Вернемся к его темпераменту. И в детстве, и в зрелости бытовой темперамент подстраивался под общественный. Впрочем, не подстраивался — они всегда равнозначны. Тоник был одинаков при любых обстоятельствах и всегда и всюду. Если в детстве, в пору его увлечения шахматами (собственно, это увлечение сохранялось до кончины, разве что не в той романтической степени), он, проигрывая, ссорился, покидал «негостеприимный» дом, жаловался, то и в зрелом возрасте поначалу выискивал нечто некорректное в поведении партнеров, швырял с досады доску, но быстро приходил в себя, охлаждался и первый смеялся над собой. Темперамент!

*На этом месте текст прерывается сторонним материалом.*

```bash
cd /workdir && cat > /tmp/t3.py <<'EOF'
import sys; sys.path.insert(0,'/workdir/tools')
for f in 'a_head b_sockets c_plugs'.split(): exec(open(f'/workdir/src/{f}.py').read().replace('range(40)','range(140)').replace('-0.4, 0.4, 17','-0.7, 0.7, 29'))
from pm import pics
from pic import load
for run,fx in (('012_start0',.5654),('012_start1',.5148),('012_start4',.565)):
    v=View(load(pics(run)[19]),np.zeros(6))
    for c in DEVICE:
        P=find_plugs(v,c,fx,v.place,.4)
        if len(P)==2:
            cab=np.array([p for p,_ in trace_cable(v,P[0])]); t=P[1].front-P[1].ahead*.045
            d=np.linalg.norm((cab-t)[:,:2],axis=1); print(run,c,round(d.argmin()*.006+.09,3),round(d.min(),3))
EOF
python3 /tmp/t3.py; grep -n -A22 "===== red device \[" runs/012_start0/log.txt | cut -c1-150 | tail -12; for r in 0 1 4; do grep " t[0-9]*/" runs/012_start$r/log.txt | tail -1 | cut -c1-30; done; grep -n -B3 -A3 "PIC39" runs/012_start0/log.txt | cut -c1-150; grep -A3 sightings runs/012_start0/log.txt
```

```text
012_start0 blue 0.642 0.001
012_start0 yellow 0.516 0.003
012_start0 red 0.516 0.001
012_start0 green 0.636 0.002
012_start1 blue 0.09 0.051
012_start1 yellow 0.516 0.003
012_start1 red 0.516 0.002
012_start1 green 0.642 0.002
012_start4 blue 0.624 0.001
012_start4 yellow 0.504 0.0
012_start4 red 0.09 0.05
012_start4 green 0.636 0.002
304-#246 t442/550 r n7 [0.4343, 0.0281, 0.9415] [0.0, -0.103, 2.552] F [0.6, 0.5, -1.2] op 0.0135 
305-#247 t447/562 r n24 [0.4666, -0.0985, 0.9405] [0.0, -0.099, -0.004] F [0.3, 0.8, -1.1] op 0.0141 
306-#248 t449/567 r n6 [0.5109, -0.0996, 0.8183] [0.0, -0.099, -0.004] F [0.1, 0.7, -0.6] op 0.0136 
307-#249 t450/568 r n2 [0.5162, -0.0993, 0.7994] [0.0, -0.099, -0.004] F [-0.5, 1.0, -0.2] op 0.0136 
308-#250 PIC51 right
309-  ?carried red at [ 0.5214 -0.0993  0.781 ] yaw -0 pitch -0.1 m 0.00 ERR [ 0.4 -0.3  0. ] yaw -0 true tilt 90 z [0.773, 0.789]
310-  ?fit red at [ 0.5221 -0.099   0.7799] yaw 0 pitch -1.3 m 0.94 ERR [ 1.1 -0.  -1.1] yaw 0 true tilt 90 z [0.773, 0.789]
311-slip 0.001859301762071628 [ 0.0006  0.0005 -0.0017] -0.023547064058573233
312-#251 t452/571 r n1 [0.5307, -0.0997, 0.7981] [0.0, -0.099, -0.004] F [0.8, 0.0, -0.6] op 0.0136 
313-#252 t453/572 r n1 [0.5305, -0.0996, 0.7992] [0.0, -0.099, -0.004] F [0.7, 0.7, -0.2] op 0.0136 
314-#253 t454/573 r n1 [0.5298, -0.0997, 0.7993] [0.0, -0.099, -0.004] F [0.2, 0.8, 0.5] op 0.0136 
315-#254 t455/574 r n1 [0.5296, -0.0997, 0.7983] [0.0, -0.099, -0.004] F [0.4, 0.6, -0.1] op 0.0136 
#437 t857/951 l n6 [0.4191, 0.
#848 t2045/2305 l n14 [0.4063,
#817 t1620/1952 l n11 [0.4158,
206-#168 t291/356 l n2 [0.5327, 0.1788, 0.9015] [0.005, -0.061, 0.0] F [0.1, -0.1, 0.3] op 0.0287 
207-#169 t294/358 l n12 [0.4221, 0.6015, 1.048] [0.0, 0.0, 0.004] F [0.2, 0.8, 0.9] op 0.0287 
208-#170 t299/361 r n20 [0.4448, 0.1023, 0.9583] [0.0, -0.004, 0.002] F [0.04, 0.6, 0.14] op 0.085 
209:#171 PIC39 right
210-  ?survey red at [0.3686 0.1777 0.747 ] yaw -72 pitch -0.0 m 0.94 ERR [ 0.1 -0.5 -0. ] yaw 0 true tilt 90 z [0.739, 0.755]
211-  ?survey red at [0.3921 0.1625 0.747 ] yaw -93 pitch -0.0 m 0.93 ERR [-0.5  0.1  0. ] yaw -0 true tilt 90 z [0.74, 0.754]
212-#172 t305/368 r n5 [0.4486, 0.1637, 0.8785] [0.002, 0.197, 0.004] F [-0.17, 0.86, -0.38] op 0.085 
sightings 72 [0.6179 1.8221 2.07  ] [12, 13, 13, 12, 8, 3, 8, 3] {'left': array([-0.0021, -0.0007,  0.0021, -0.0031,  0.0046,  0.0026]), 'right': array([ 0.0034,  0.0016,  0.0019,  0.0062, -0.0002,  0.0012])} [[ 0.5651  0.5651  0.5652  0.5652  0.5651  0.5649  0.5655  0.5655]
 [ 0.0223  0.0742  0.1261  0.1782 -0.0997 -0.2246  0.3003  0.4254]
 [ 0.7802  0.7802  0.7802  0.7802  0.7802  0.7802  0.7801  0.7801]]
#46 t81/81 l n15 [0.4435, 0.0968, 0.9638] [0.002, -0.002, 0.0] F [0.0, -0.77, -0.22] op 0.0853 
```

Как уйти от воспоминаний о его увлечении шахматами! Можно ли назвать это увлечением? Это как книги, еще одна форма культуры. К сожалению, мне не было дано ни оценить, ни даже понять в должной мере эту часть бытия всей нашей компании. Все, кроме единственного невежды, меня, были шахматно грамотные, одаренные этим талантом в той или иной степени. То были кандидаты в мастера Смилга Валя, ныне профессор, физик, Юра Бразильский, ныне покойный, который учился в юридическом институте, а затем занимался с юными шахматистами, был редактором шахматной литературы, тоже рано умершие Юра Ханютин, теоретик-киновед и сценарист, Игорь Белоусов, моряк, путешественник, океанолог, Володя Левертов, режиссер, артист, преподаватель ГИТИСа, профессор, и Тоник — вся компания шахматная. Но я, к шахматам отношения не имеющий, компанию не портил. Мы гуртом таскались в шахматный клуб, который в ту пору, не владея собственной территорией, имел временные прописки то в клубе милиции, то в клубе швейной фабрики. Постоянно толкались в коридоре университета на кафедре физкультуры, где вечно на подоконнике шли блиц-бои с участием шахматистов всех уровней, где руководитель университетским шахматным миром мастер П.А. Романовский уговаривал Тоника бросить историю и серьезно взяться за шахматы. До последних своих дней, во время наших сборищ по поводу каких-либо домашних празднеств. Тоник вдруг нарушал плавно, да и бурно текущее застолье, увлекал в соседнюю комнату Смилгу и Левертова, выросших детей — следующее поколение, тоже подвергшееся этой заразе, — и разражались бурные блиц-турниры, пока общество продолжало бражничать.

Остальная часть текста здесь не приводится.